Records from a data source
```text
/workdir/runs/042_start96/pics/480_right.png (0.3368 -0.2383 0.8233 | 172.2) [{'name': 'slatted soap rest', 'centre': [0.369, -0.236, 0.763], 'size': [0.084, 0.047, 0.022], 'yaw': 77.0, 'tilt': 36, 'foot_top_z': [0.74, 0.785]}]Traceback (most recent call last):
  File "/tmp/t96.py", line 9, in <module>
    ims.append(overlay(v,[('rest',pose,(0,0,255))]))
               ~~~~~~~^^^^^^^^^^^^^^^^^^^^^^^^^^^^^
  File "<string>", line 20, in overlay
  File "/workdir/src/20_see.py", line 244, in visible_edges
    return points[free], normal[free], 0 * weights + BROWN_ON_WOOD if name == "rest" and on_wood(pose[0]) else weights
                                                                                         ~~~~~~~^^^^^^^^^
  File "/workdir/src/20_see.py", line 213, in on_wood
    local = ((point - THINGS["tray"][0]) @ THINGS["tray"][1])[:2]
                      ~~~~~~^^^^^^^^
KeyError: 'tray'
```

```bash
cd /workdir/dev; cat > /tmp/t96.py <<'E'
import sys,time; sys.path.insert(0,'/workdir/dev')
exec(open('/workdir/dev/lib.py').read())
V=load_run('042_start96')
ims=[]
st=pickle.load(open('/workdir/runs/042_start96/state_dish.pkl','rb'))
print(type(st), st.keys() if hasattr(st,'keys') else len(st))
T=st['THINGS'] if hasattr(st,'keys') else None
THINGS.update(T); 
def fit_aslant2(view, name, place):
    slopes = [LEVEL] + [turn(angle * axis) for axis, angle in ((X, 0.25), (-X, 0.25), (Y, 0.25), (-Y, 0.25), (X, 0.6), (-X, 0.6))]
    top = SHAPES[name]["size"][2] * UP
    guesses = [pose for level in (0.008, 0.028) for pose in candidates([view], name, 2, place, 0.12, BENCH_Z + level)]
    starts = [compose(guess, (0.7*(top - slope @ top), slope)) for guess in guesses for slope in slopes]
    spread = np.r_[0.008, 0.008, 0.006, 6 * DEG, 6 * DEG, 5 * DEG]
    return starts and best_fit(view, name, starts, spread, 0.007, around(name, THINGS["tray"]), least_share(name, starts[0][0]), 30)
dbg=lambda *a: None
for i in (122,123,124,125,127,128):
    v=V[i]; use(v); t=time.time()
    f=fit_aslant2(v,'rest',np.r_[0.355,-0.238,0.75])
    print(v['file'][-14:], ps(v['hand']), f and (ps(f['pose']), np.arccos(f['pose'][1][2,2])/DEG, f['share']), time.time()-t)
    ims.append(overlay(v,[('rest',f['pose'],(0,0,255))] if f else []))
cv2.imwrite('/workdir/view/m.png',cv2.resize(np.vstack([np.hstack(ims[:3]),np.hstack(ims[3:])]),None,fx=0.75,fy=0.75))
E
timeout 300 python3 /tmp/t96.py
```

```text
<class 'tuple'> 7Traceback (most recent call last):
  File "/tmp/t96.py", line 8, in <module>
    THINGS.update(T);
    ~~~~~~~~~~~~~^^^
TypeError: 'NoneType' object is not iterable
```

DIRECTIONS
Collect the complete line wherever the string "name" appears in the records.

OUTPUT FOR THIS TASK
/workdir/runs/042_start96/pics/480_right.png (0.3368 -0.2383 0.8233 | 172.2) [{'name': 'slatted soap rest', 'centre': [0.369, -0.236, 0.763], 'size': [0.084, 0.047, 0.022], 'yaw': 77.0, 'tilt': 36, 'foot_top_z': [0.74, 0.785]}]Traceback (most recent call last):
    return points[free], normal[free], 0 * weights + BROWN_ON_WOOD if name == "rest" and on_wood(pose[0]) else weights
def fit_aslant2(view, name, place):
    top = SHAPES[name]["size"][2] * UP
    guesses = [pose for level in (0.008, 0.028) for pose in candidates([view], name, 2, place, 0.12, BENCH_Z + level)]
    return starts and best_fit(view, name, starts, spread, 0.007, around(name, THINGS["tray"]), least_share(name, starts[0][0]), 30)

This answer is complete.